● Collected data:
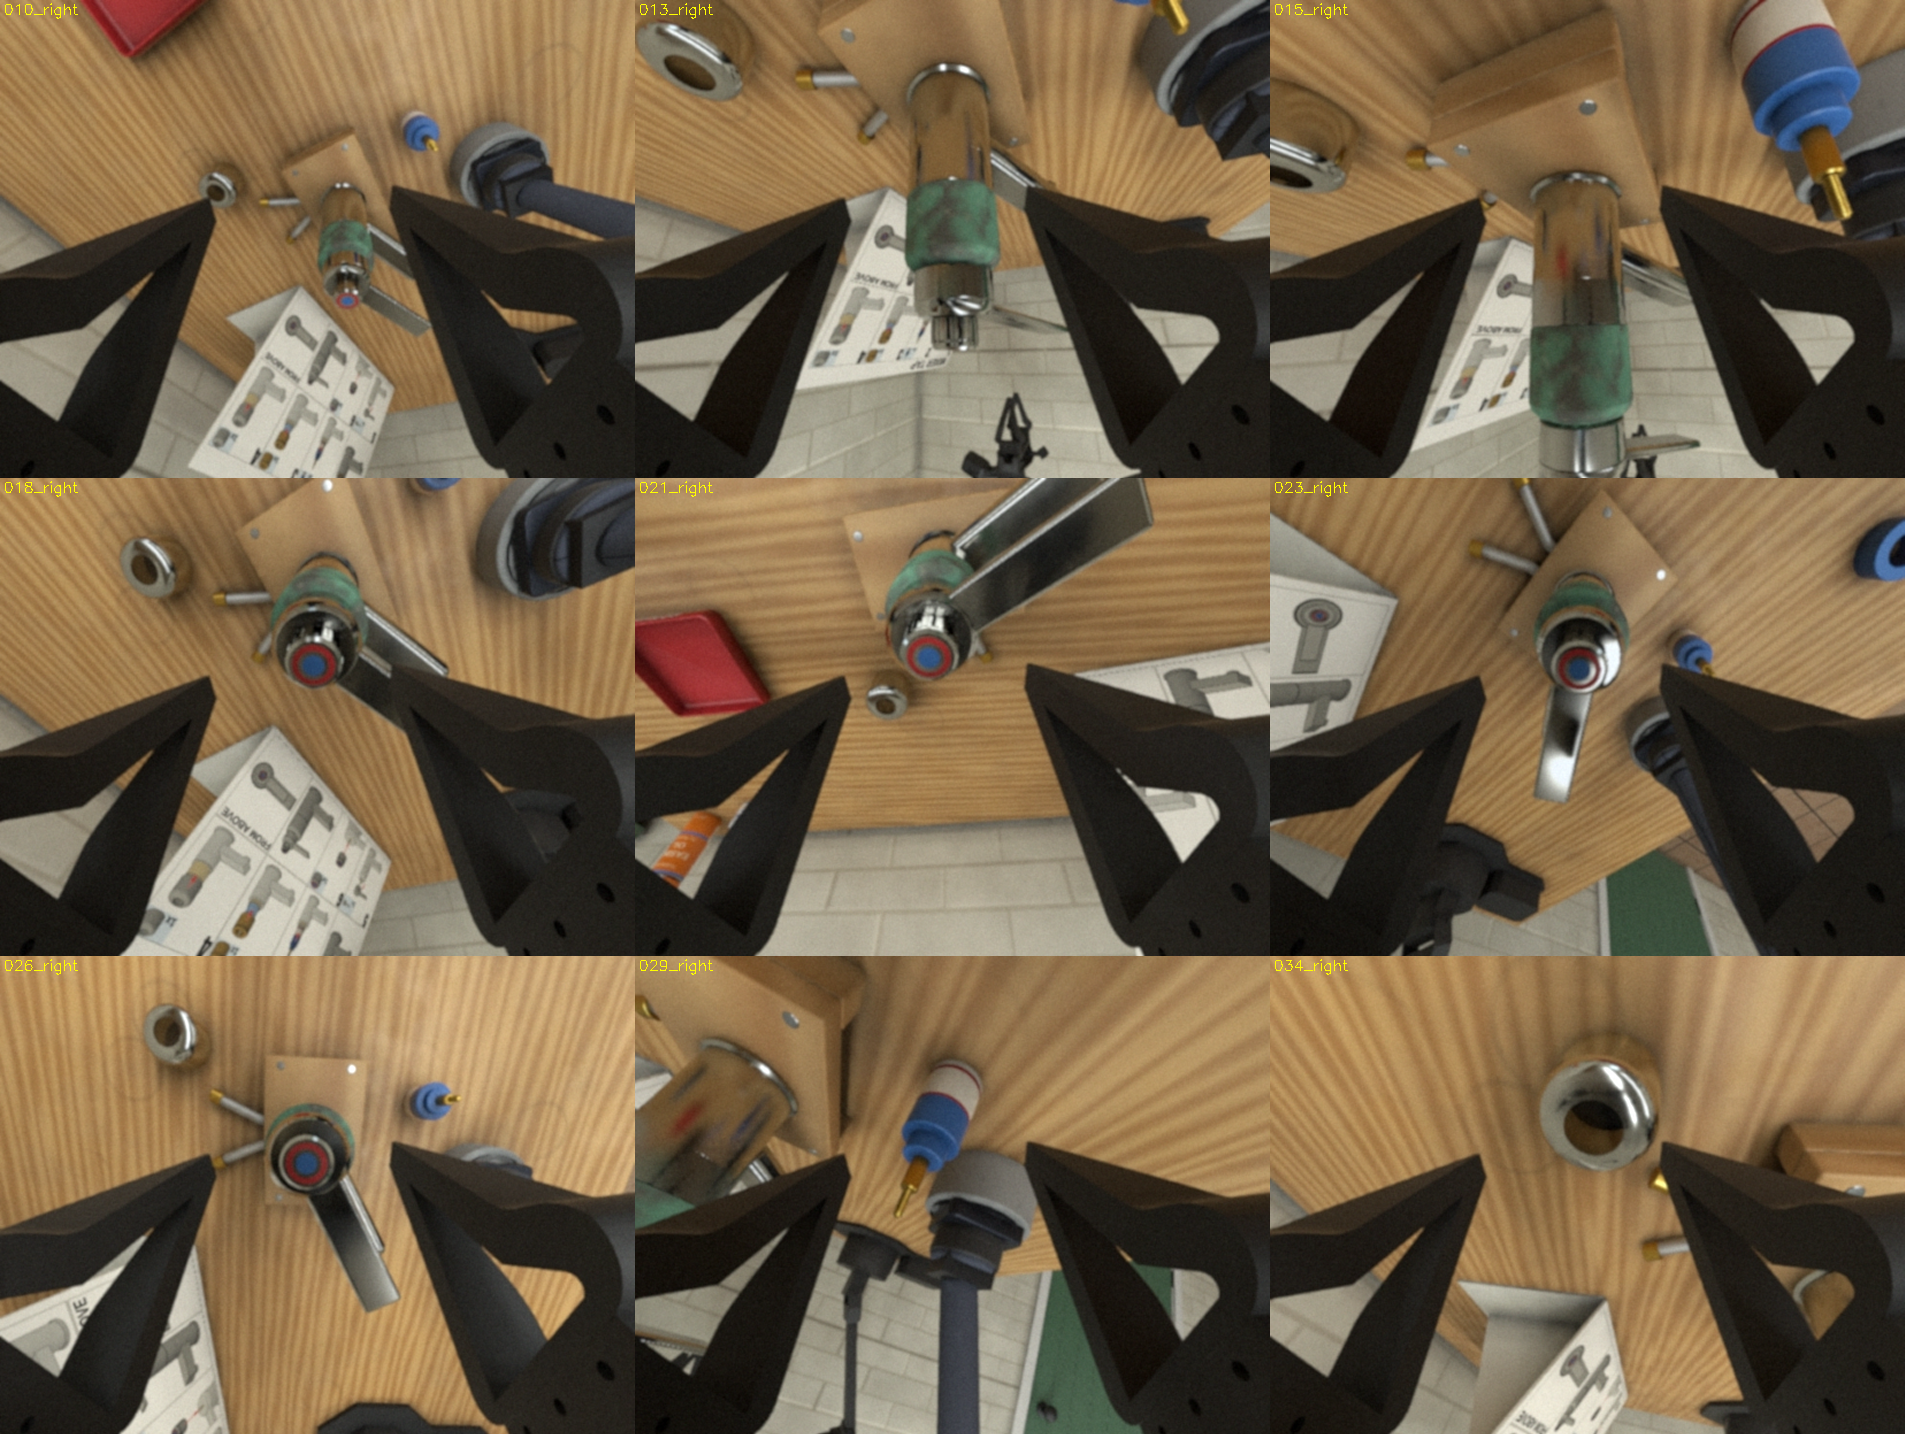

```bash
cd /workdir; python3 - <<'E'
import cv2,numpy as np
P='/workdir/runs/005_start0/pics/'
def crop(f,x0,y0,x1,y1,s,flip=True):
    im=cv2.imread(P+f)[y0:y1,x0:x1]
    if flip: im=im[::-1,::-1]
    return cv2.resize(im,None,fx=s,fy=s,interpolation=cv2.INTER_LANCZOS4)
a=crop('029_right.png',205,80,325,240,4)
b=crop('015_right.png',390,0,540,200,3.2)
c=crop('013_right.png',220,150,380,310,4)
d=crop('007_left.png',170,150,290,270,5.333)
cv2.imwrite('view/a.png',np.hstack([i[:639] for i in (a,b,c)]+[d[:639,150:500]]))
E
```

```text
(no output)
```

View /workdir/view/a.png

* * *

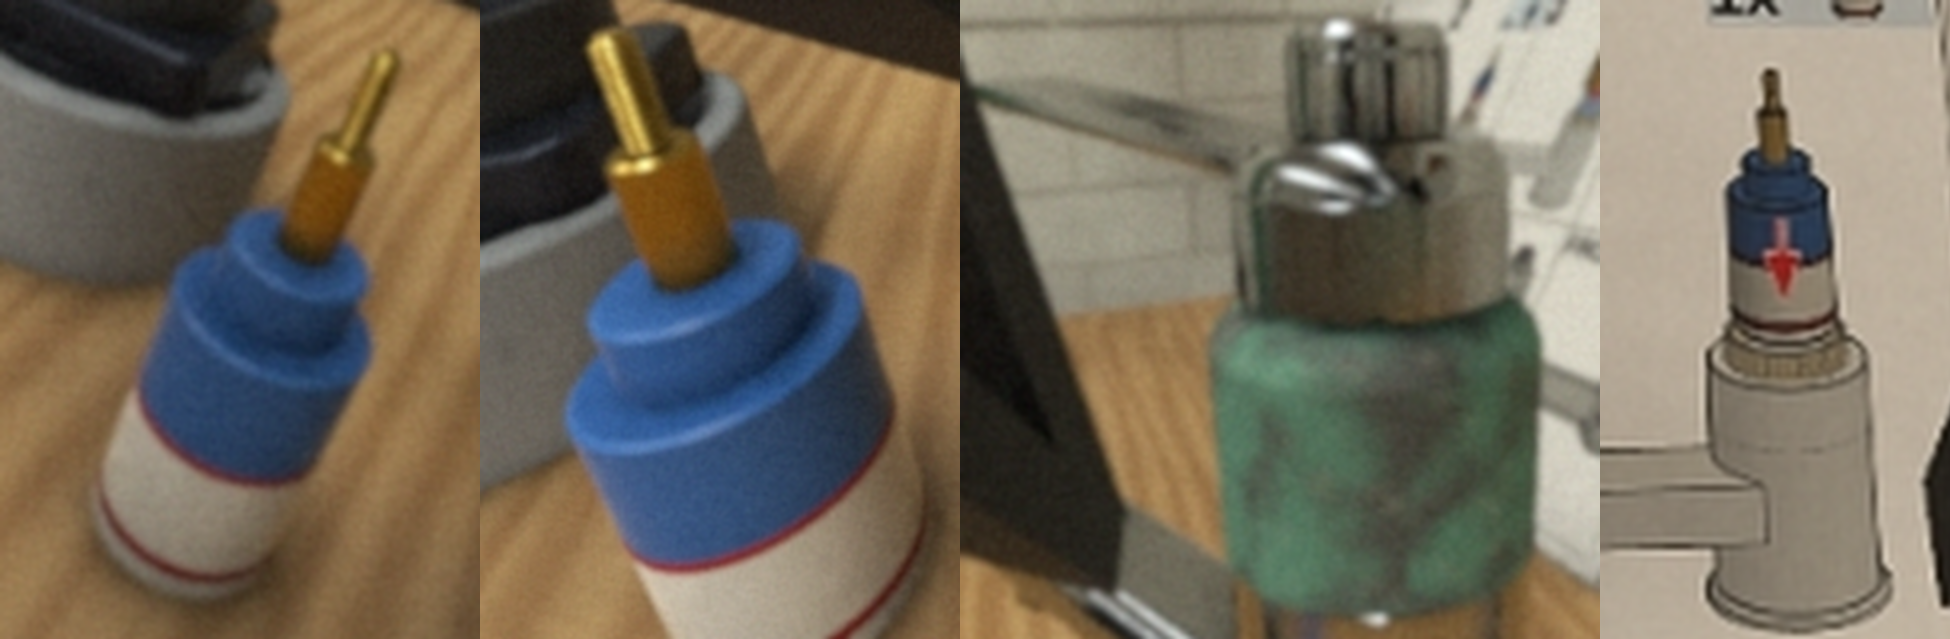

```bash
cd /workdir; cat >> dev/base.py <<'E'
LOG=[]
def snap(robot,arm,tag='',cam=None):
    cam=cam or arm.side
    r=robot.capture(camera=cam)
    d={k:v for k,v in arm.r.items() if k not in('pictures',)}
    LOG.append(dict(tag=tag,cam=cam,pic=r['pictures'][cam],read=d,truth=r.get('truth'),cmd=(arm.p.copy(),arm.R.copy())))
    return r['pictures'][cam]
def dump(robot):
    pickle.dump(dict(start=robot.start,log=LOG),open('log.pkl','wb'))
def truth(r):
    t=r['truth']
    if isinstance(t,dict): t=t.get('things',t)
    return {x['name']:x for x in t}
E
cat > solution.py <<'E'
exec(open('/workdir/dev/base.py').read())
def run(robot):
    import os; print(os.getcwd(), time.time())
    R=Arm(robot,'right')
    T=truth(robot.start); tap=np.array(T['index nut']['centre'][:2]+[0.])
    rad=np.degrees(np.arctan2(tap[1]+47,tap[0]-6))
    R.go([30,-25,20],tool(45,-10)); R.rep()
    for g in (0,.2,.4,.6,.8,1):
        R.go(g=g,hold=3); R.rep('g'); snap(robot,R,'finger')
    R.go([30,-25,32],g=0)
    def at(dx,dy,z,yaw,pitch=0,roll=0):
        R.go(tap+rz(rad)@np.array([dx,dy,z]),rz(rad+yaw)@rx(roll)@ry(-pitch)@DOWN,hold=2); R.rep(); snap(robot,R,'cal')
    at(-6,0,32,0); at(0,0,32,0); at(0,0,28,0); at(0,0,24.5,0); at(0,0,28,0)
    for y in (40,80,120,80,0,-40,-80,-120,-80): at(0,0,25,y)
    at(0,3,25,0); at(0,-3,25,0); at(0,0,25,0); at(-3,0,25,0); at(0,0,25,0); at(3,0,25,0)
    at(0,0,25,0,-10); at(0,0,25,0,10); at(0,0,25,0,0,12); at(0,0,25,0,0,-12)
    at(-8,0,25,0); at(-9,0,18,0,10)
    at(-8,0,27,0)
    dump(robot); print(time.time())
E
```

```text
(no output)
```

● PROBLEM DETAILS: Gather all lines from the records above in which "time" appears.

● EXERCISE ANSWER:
    import os; print(os.getcwd(), time.time())
    dump(robot); print(time.time())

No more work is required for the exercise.